What is love? Do you know what it is? What it looks like? What it feels like? I find most of us know what it is not, but few of us know the answers to these questions.

Today’s column is about discovering what love is, what it looks like and what it feels like. I am not referring to any particular kind of love, but to the entire gamut of the ways that love shows up.

Poppa, that’s my dad, is always talking about this topic. He says and has said since we were children, “love can fill your life, it has something to do with experiencing the indelible.

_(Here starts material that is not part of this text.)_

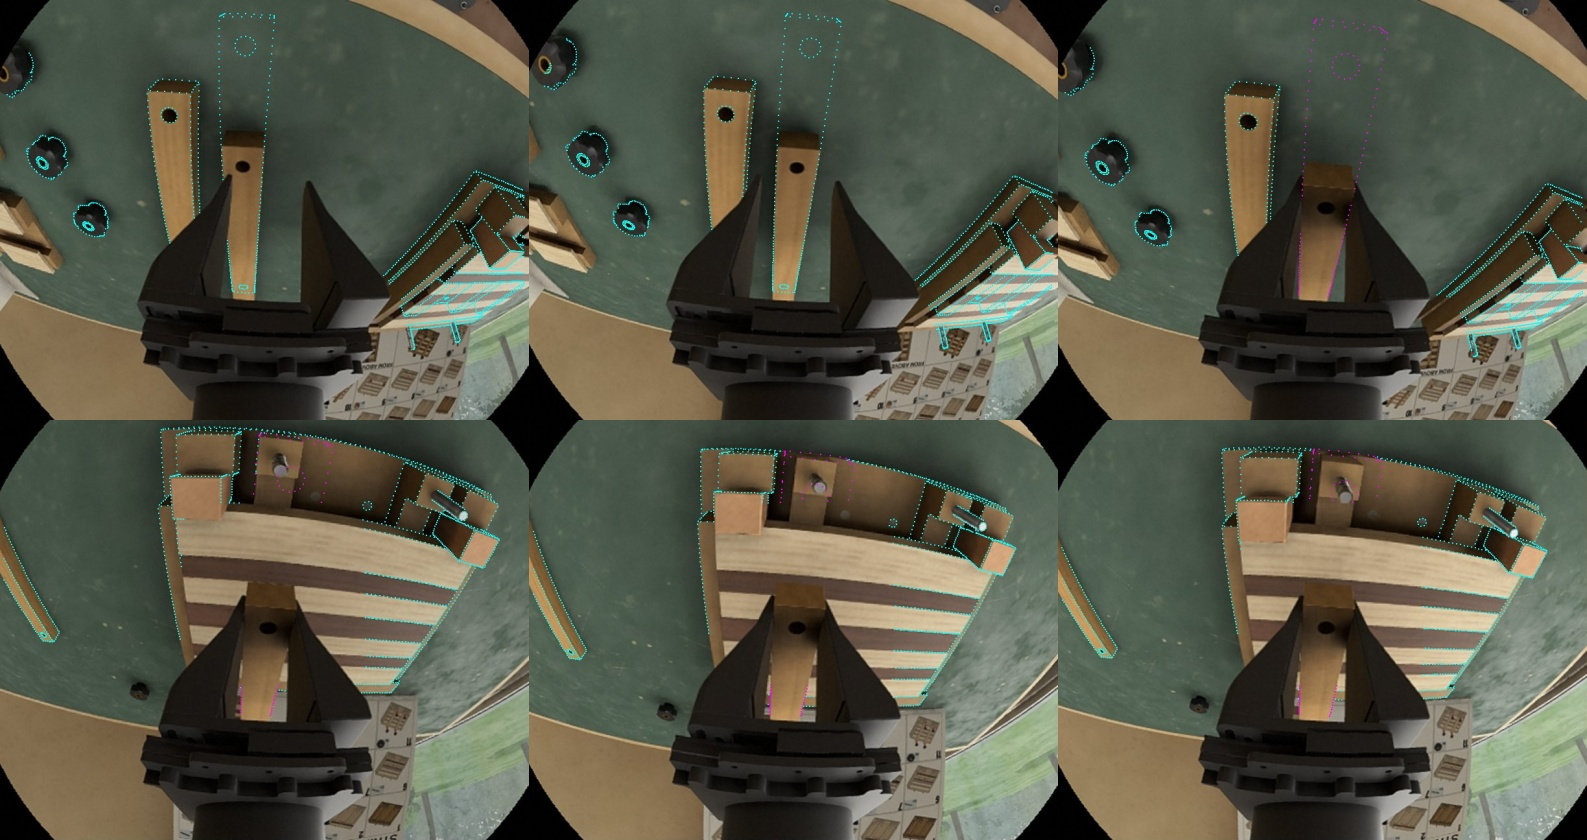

Childhood love may be the most important love because it is where and when you are developing your concept of morals and principals.”

I can attest to the fact that he and my mom believed this as they were and still are the kind of parents that support everything that I do. I grew up feeling that I was cherished and wanted. I grew up feeling loved.

My childhood is this sweet memory that has instilled some genuine feelings regarding love. My young adult years, however, remind me of when I discovered what love is not, and my adult years allow me to remember how to display what I was taught about love to my partner, children, aging parents, students and strangers.

Ok. So, let me start by talking about what I have learned what love is not. This idea seems oxymoronic, but follow me.

In my late teens and early twenties, like many young females, I was certain that there was more to love, more to life, more to men…

Nothing crazy happened, really. I just learned a lot about what love is not. Love is not mean, is does not call names, it does not lay hands, it does not boast. I realized, through various types of relationships, that love is not many things until I began to remember what my parents had raised me to know.

Not knowing what something is, is an essential part of life. It is important to know anterior opposites. But, knowing what something is, is even more essential. I was raised knowing that love is kind, it listens, it accepts, it is unconditional.

It looks like solidarity, whether at the dinner table or in protest. It looks like kissed booboos and gentle back rubs. It feels like warmth in the cold and cold in the warmth. It feels like gentle snuggles and tender kisses.

Love really is sweet. Of course, it comes with its own bag of ‘stuff’, like making decisions for aging parents or new born babies. The ‘stuff’ comes when you have to discipline your five year-old who ran into the road.

But, even with the ‘stuff’, love is about the moments when the world stands still or moves really, really fast. It’s about learning about true exhaustion after having a baby. It’s about celebrating twenty years of a relationship or winking at a stranger. Love is the huge things and it is the small things.

I could go on for days about what love is, but I won’t, not today. But, I’d love to know…what does love look like for you?